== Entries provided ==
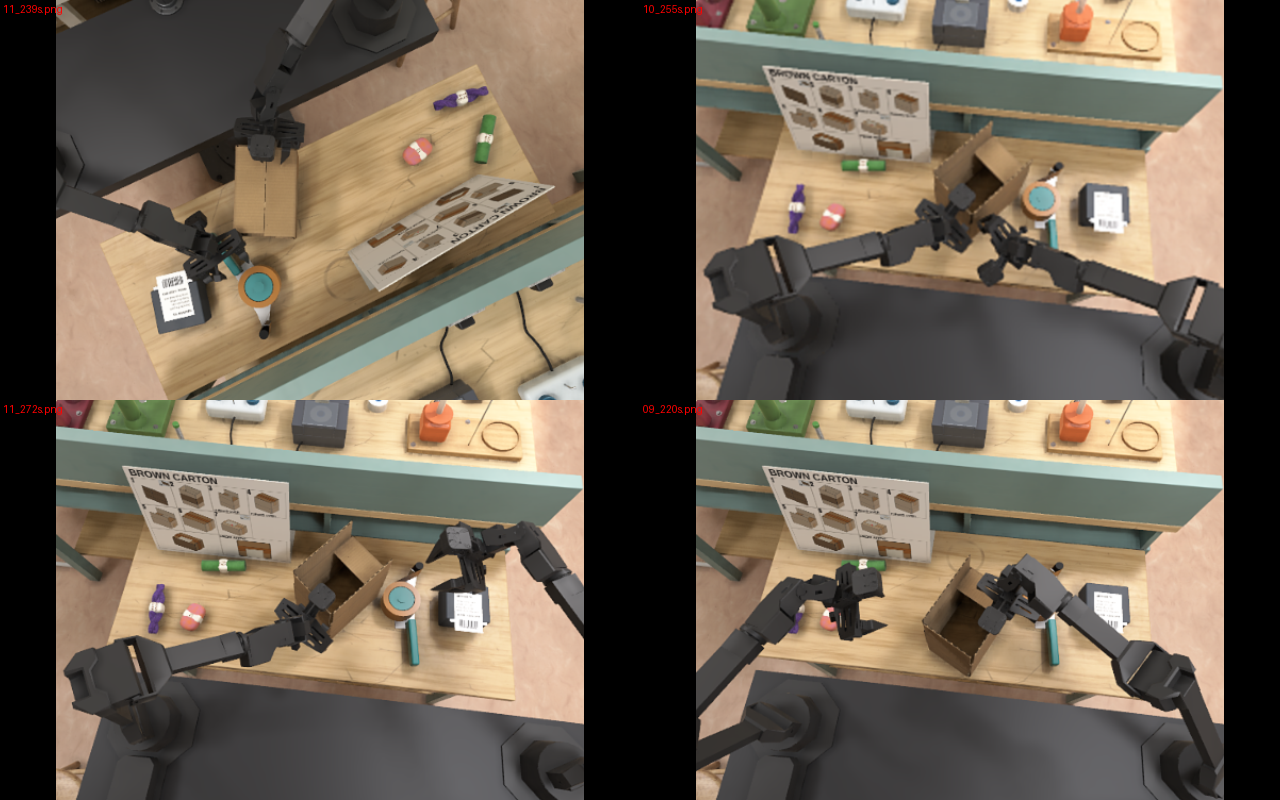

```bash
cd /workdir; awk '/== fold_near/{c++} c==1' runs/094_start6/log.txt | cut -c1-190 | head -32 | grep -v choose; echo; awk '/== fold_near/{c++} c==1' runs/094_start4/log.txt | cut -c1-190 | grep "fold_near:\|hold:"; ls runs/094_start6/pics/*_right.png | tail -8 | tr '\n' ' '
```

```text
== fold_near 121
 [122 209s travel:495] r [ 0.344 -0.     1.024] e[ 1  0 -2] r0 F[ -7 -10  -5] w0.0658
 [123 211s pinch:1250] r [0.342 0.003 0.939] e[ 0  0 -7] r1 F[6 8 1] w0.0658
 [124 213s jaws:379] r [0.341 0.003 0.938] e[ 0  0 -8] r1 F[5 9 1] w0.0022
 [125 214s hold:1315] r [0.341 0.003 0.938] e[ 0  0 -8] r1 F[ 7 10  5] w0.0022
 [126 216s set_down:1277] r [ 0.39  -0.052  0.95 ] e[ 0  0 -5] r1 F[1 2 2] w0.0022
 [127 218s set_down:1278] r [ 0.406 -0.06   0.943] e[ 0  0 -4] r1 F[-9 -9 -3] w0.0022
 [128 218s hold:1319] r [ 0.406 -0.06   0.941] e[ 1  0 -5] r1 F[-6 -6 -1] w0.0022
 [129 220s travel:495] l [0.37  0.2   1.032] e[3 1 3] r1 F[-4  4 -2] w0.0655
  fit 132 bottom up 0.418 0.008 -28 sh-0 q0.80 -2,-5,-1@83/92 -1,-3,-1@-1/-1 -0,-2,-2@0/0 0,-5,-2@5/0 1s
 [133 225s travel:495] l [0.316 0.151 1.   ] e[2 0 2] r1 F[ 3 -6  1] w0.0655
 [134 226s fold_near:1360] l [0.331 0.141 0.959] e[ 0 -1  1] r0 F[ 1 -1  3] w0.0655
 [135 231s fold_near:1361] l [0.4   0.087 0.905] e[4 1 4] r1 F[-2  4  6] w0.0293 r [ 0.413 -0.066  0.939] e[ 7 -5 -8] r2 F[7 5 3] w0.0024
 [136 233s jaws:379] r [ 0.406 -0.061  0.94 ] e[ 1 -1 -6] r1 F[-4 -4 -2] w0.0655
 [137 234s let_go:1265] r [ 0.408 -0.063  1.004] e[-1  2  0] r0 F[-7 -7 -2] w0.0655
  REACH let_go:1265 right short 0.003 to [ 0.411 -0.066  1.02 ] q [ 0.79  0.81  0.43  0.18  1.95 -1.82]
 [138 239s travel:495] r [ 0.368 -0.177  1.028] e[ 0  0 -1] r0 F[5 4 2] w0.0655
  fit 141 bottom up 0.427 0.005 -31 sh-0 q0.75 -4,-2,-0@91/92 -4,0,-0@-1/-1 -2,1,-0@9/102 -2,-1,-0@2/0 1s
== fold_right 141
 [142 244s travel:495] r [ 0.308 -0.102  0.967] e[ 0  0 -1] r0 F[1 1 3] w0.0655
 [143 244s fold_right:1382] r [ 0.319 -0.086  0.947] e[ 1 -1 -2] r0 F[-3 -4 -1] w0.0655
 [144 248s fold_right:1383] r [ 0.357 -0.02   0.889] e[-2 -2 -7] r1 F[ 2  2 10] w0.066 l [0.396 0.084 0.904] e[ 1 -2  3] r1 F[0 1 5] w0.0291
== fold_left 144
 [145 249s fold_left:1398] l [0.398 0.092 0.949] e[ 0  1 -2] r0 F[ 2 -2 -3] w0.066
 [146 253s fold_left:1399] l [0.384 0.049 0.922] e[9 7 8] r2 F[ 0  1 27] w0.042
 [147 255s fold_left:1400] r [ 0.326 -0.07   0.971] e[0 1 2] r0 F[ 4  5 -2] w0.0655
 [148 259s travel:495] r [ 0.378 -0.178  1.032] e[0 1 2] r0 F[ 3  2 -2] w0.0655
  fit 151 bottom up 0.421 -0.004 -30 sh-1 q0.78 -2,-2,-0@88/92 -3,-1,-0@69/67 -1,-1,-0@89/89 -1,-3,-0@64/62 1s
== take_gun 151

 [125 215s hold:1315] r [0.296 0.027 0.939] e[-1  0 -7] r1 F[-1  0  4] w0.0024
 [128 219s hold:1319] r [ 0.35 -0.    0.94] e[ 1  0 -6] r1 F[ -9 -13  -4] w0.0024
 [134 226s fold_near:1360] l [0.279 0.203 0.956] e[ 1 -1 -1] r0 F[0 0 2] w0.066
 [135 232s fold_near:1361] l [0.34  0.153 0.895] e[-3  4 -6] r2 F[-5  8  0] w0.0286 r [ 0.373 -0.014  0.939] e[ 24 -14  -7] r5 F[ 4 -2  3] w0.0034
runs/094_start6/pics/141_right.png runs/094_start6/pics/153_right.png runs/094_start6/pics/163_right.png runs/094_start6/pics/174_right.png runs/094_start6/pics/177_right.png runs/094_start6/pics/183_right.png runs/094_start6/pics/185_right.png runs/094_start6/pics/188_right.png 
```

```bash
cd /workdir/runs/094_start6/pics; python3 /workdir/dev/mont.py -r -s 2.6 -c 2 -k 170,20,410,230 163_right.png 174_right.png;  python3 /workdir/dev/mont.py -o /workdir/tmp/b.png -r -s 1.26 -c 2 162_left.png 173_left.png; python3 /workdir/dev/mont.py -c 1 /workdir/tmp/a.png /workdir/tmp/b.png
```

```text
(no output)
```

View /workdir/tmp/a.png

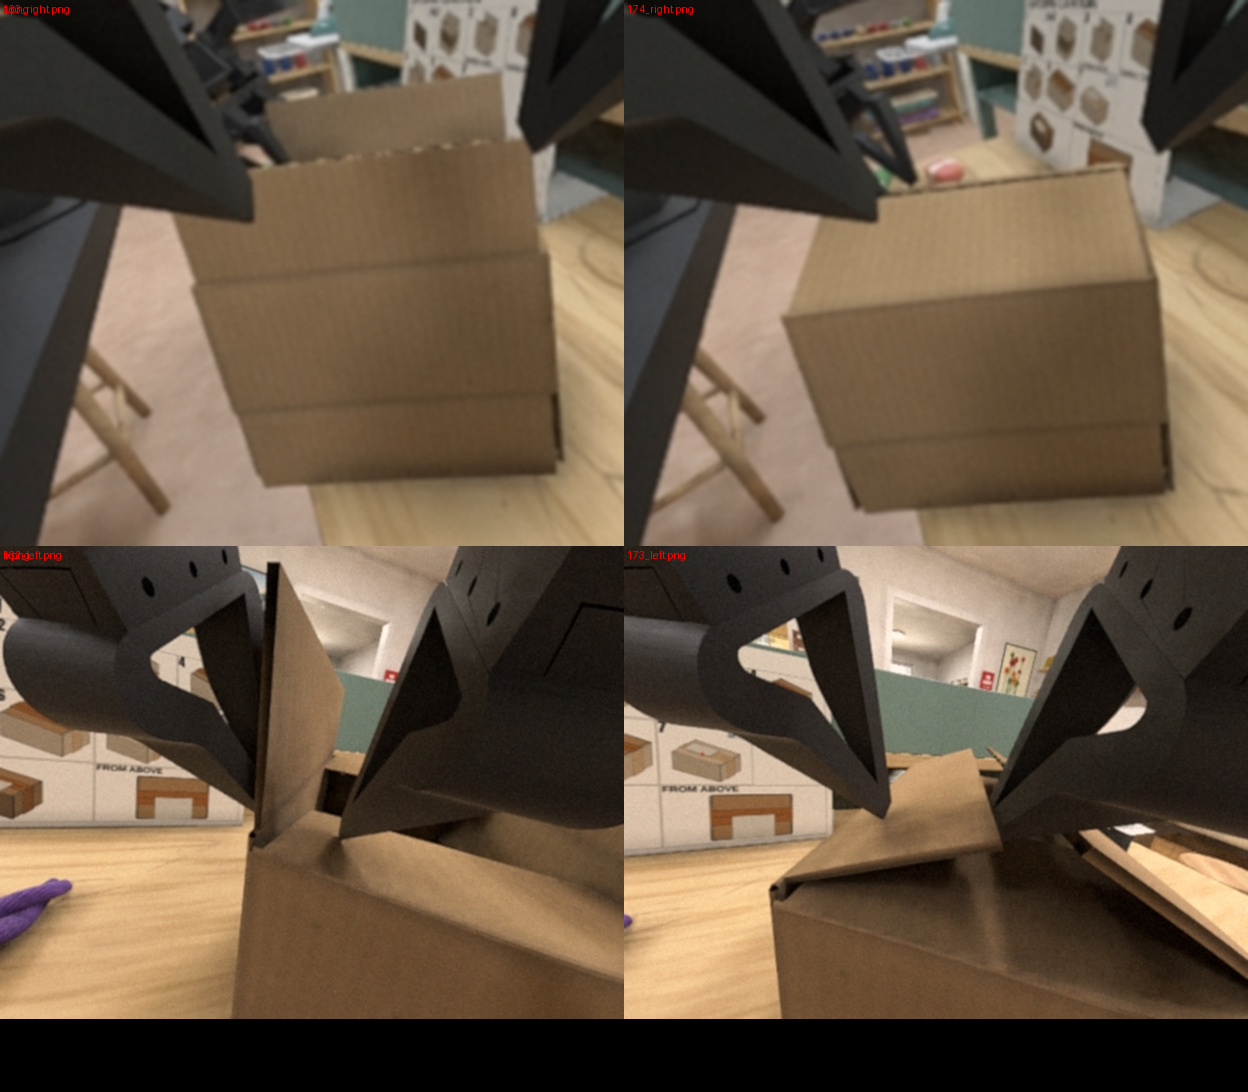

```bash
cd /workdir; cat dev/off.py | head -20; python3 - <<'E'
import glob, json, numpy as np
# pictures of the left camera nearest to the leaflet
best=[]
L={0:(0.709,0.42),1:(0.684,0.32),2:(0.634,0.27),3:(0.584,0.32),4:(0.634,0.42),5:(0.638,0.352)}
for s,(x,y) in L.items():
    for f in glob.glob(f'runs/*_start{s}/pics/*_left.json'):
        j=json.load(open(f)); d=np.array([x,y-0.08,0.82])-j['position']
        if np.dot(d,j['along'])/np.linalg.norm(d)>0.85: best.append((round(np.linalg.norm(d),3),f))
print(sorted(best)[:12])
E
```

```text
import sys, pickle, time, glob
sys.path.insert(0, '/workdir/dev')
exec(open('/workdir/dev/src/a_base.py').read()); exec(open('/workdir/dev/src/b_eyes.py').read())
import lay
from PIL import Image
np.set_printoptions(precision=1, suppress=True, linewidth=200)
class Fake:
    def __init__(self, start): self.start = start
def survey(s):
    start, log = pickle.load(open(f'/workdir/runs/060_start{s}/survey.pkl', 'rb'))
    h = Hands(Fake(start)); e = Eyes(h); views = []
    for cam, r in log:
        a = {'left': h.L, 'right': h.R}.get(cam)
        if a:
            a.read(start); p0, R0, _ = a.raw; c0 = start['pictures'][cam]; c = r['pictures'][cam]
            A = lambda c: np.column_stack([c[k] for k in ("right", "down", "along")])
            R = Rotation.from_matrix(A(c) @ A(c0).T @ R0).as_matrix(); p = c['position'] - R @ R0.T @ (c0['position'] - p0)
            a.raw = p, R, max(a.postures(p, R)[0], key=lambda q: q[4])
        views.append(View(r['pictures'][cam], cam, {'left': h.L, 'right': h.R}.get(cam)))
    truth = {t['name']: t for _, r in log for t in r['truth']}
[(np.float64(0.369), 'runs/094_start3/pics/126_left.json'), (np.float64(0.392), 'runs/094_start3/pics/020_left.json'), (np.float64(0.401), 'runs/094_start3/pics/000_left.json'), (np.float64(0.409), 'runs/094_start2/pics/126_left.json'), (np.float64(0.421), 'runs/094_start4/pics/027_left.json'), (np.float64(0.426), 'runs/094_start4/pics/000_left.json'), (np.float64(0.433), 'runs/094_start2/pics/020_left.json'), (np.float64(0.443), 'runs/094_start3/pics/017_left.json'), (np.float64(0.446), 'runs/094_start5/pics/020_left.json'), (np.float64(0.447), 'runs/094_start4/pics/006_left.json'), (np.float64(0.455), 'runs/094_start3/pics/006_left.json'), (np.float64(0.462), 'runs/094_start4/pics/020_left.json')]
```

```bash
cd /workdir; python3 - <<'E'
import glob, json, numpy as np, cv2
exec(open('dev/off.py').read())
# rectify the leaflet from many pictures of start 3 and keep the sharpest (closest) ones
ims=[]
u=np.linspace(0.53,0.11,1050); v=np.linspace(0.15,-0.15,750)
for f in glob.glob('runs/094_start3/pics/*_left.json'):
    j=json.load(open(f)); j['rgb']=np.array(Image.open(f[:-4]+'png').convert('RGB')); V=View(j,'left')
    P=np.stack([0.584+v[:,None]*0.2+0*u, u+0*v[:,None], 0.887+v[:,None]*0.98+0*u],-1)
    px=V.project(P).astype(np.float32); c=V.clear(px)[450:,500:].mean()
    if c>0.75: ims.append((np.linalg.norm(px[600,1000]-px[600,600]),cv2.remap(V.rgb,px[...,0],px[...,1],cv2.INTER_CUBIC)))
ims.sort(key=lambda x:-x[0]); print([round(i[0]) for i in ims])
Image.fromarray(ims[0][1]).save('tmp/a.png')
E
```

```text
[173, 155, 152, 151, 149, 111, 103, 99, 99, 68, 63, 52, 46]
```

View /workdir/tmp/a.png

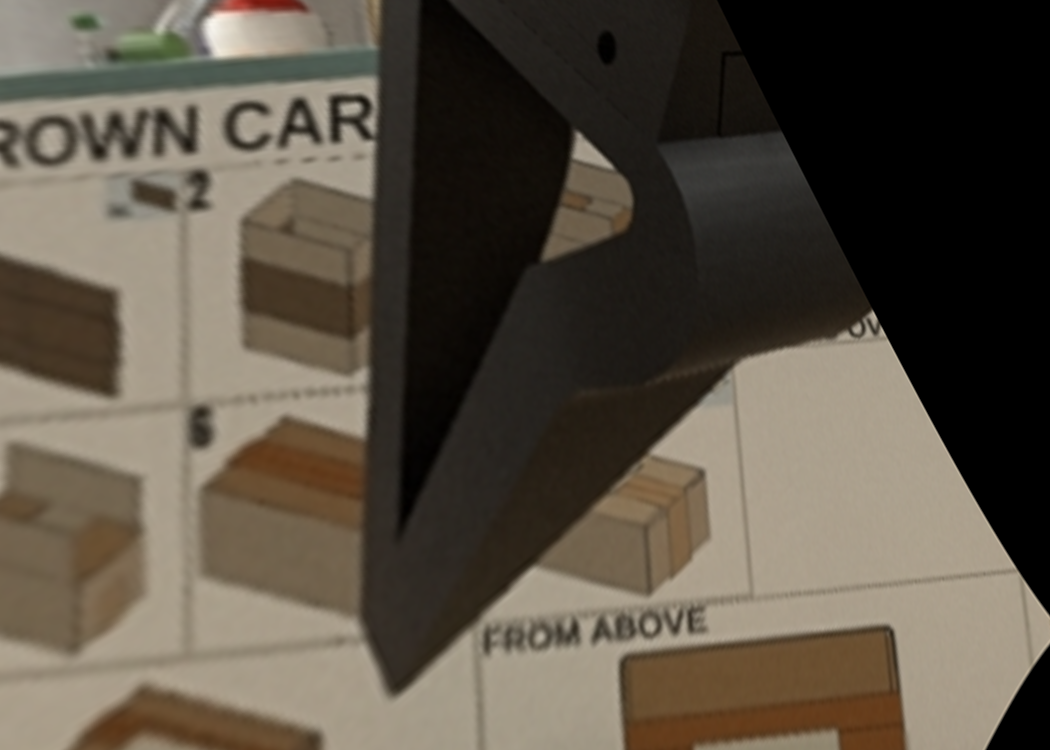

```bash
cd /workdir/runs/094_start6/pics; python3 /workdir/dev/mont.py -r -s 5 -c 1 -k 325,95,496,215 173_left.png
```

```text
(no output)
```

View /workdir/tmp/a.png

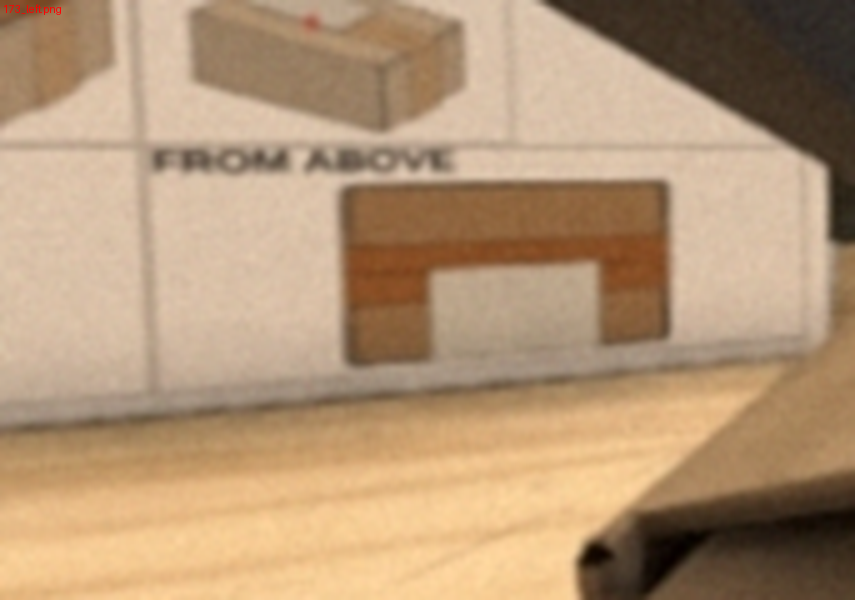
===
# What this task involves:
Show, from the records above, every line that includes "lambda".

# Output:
            A = lambda c: np.column_stack([c[k] for k in ("right", "down", "along")])
            a.raw = p, R, max(a.postures(p, R)[0], key=lambda q: q[4])
ims.sort(key=lambda x:-x[0]); print([round(i[0]) for i in ims])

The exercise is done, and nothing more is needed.